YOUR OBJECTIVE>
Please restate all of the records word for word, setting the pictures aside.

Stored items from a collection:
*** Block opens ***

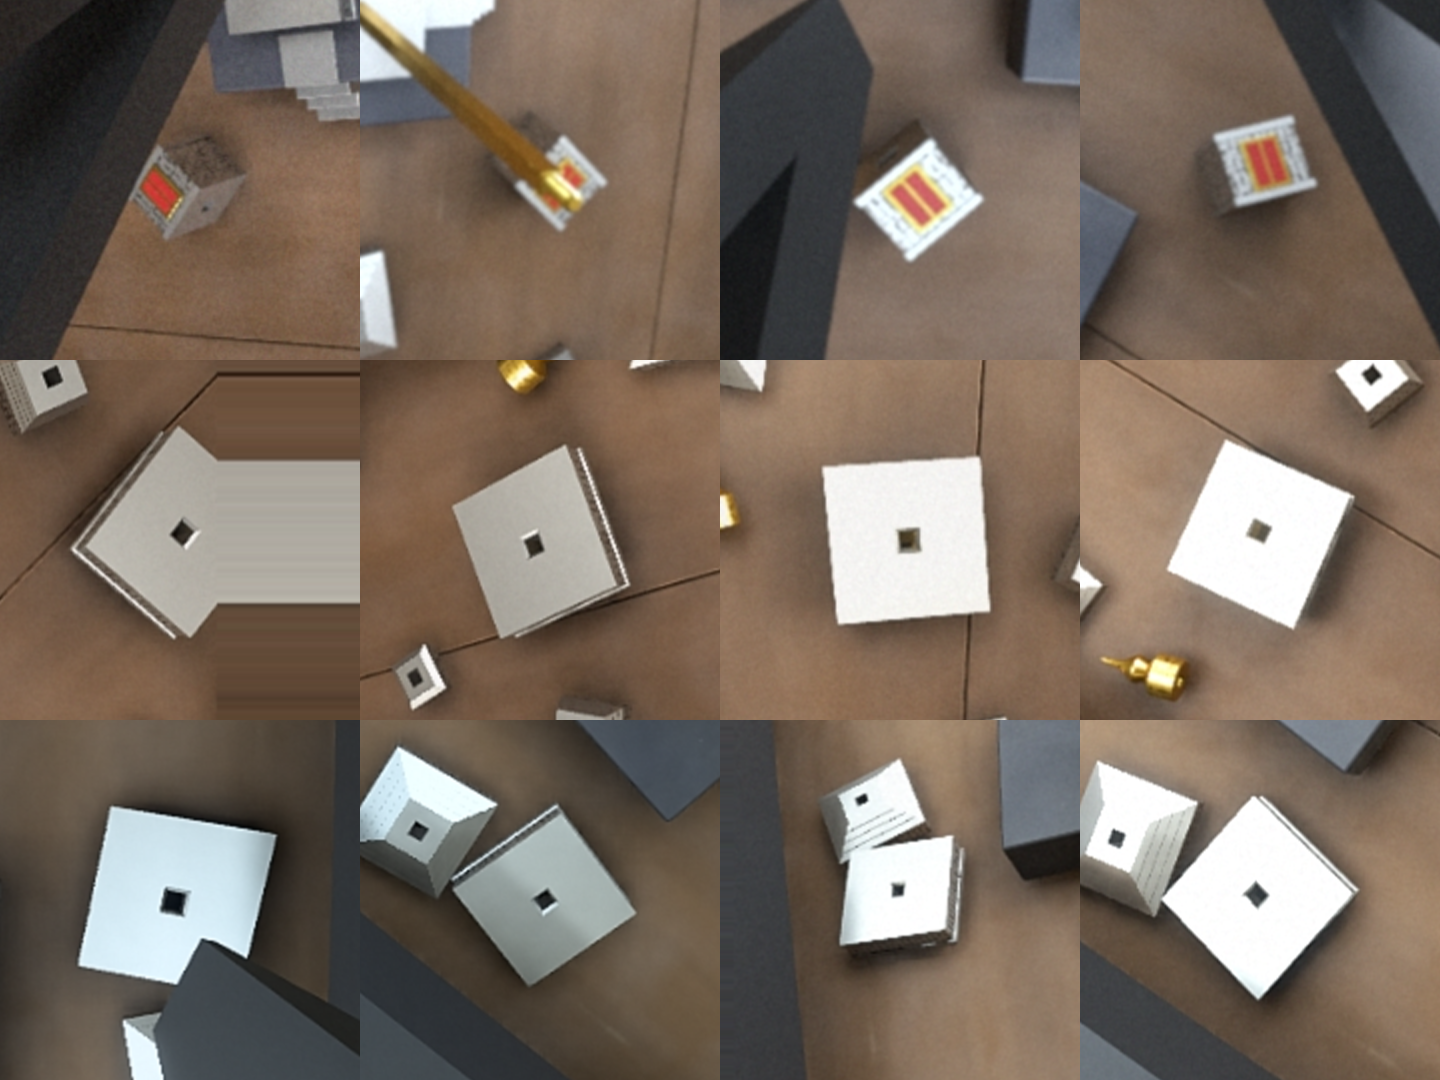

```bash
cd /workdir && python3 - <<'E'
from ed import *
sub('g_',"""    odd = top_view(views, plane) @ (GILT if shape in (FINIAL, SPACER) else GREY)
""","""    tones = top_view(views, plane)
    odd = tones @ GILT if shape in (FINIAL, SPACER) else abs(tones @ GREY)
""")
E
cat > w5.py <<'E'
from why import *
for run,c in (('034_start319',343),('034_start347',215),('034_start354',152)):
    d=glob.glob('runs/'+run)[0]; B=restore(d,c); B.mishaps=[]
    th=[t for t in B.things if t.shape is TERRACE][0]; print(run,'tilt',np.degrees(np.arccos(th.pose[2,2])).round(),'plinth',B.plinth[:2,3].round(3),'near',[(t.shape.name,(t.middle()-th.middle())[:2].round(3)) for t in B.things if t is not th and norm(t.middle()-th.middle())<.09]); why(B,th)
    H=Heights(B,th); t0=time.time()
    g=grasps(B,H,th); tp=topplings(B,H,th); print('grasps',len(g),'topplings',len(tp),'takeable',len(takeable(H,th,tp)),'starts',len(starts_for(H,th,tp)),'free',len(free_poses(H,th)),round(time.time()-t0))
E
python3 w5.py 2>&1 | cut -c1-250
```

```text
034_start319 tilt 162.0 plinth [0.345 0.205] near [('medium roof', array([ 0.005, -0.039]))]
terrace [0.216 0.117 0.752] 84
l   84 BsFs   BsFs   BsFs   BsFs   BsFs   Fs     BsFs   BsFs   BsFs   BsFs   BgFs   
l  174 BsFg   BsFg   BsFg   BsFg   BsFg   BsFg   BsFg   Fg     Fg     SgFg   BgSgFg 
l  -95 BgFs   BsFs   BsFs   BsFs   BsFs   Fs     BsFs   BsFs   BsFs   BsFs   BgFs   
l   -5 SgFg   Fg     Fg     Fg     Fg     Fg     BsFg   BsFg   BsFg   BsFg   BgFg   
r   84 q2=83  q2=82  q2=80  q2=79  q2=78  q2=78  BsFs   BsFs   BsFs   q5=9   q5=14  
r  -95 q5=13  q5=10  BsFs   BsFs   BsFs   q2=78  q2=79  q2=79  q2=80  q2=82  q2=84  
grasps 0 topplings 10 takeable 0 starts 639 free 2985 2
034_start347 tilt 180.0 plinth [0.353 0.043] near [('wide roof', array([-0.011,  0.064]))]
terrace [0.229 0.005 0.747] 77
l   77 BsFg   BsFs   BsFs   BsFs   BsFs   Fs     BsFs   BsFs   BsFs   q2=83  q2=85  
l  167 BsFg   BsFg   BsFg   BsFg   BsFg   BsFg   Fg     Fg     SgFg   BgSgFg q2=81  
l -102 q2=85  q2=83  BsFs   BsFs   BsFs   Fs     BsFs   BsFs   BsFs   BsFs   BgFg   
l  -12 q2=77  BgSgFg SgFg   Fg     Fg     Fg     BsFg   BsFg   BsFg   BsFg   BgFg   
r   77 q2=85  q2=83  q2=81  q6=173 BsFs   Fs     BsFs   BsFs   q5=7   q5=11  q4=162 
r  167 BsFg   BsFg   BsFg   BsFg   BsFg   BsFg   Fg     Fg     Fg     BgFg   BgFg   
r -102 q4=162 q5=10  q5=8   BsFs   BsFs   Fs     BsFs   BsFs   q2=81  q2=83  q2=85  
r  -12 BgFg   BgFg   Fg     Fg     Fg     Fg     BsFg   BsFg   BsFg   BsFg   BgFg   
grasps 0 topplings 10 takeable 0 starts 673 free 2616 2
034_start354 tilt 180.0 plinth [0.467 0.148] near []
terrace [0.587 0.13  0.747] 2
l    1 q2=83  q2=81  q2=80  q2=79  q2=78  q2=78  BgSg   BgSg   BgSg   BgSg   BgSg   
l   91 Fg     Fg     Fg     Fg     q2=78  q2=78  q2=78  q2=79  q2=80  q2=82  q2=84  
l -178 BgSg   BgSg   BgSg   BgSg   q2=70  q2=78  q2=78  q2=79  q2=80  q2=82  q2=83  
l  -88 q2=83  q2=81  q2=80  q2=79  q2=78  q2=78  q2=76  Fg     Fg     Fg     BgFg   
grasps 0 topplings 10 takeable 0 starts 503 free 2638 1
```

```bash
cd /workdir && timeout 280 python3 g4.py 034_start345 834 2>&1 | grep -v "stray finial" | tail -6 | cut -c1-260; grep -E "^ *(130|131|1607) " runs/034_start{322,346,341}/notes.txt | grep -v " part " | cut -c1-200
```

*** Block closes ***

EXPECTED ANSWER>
```bash
cd /workdir && python3 - <<'E'
from ed import *
sub('g_',"""    odd = top_view(views, plane) @ (GILT if shape in (FINIAL, SPACER) else GREY)
""","""    tones = top_view(views, plane)
    odd = tones @ GILT if shape in (FINIAL, SPACER) else abs(tones @ GREY)
""")
E
cat > w5.py <<'E'
from why import *
for run,c in (('034_start319',343),('034_start347',215),('034_start354',152)):
    d=glob.glob('runs/'+run)[0]; B=restore(d,c); B.mishaps=[]
    th=[t for t in B.things if t.shape is TERRACE][0]; print(run,'tilt',np.degrees(np.arccos(th.pose[2,2])).round(),'plinth',B.plinth[:2,3].round(3),'near',[(t.shape.name,(t.middle()-th.middle())[:2].round(3)) for t in B.things if t is not th and norm(t.middle()-th.middle())<.09]); why(B,th)
    H=Heights(B,th); t0=time.time()
    g=grasps(B,H,th); tp=topplings(B,H,th); print('grasps',len(g),'topplings',len(tp),'takeable',len(takeable(H,th,tp)),'starts',len(starts_for(H,th,tp)),'free',len(free_poses(H,th)),round(time.time()-t0))
E
python3 w5.py 2>&1 | cut -c1-250
```

```text
034_start319 tilt 162.0 plinth [0.345 0.205] near [('medium roof', array([ 0.005, -0.039]))]
terrace [0.216 0.117 0.752] 84
l   84 BsFs   BsFs   BsFs   BsFs   BsFs   Fs     BsFs   BsFs   BsFs   BsFs   BgFs   
l  174 BsFg   BsFg   BsFg   BsFg   BsFg   BsFg   BsFg   Fg     Fg     SgFg   BgSgFg 
l  -95 BgFs   BsFs   BsFs   BsFs   BsFs   Fs     BsFs   BsFs   BsFs   BsFs   BgFs   
l   -5 SgFg   Fg     Fg     Fg     Fg     Fg     BsFg   BsFg   BsFg   BsFg   BgFg   
r   84 q2=83  q2=82  q2=80  q2=79  q2=78  q2=78  BsFs   BsFs   BsFs   q5=9   q5=14  
r  -95 q5=13  q5=10  BsFs   BsFs   BsFs   q2=78  q2=79  q2=79  q2=80  q2=82  q2=84  
grasps 0 topplings 10 takeable 0 starts 639 free 2985 2
034_start347 tilt 180.0 plinth [0.353 0.043] near [('wide roof', array([-0.011,  0.064]))]
terrace [0.229 0.005 0.747] 77
l   77 BsFg   BsFs   BsFs   BsFs   BsFs   Fs     BsFs   BsFs   BsFs   q2=83  q2=85  
l  167 BsFg   BsFg   BsFg   BsFg   BsFg   BsFg   Fg     Fg     SgFg   BgSgFg q2=81  
l -102 q2=85  q2=83  BsFs   BsFs   BsFs   Fs     BsFs   BsFs   BsFs   BsFs   BgFg   
l  -12 q2=77  BgSgFg SgFg   Fg     Fg     Fg     BsFg   BsFg   BsFg   BsFg   BgFg   
r   77 q2=85  q2=83  q2=81  q6=173 BsFs   Fs     BsFs   BsFs   q5=7   q5=11  q4=162 
r  167 BsFg   BsFg   BsFg   BsFg   BsFg   BsFg   Fg     Fg     Fg     BgFg   BgFg   
r -102 q4=162 q5=10  q5=8   BsFs   BsFs   Fs     BsFs   BsFs   q2=81  q2=83  q2=85  
r  -12 BgFg   BgFg   Fg     Fg     Fg     Fg     BsFg   BsFg   BsFg   BsFg   BgFg   
grasps 0 topplings 10 takeable 0 starts 673 free 2616 2
034_start354 tilt 180.0 plinth [0.467 0.148] near []
terrace [0.587 0.13  0.747] 2
l    1 q2=83  q2=81  q2=80  q2=79  q2=78  q2=78  BgSg   BgSg   BgSg   BgSg   BgSg   
l   91 Fg     Fg     Fg     Fg     q2=78  q2=78  q2=78  q2=79  q2=80  q2=82  q2=84  
l -178 BgSg   BgSg   BgSg   BgSg   q2=70  q2=78  q2=78  q2=79  q2=80  q2=82  q2=83  
l  -88 q2=83  q2=81  q2=80  q2=79  q2=78  q2=78  q2=76  Fg     Fg     Fg     BgFg   
grasps 0 topplings 10 takeable 0 starts 503 free 2638 1
```

```bash
cd /workdir && timeout 280 python3 g4.py 034_start345 834 2>&1 | grep -v "stray finial" | tail -6 | cut -c1-260; grep -E "^ *(130|131|1607) " runs/034_start{322,346,341}/notes.txt | grep -v " part " | cut -c1-200
```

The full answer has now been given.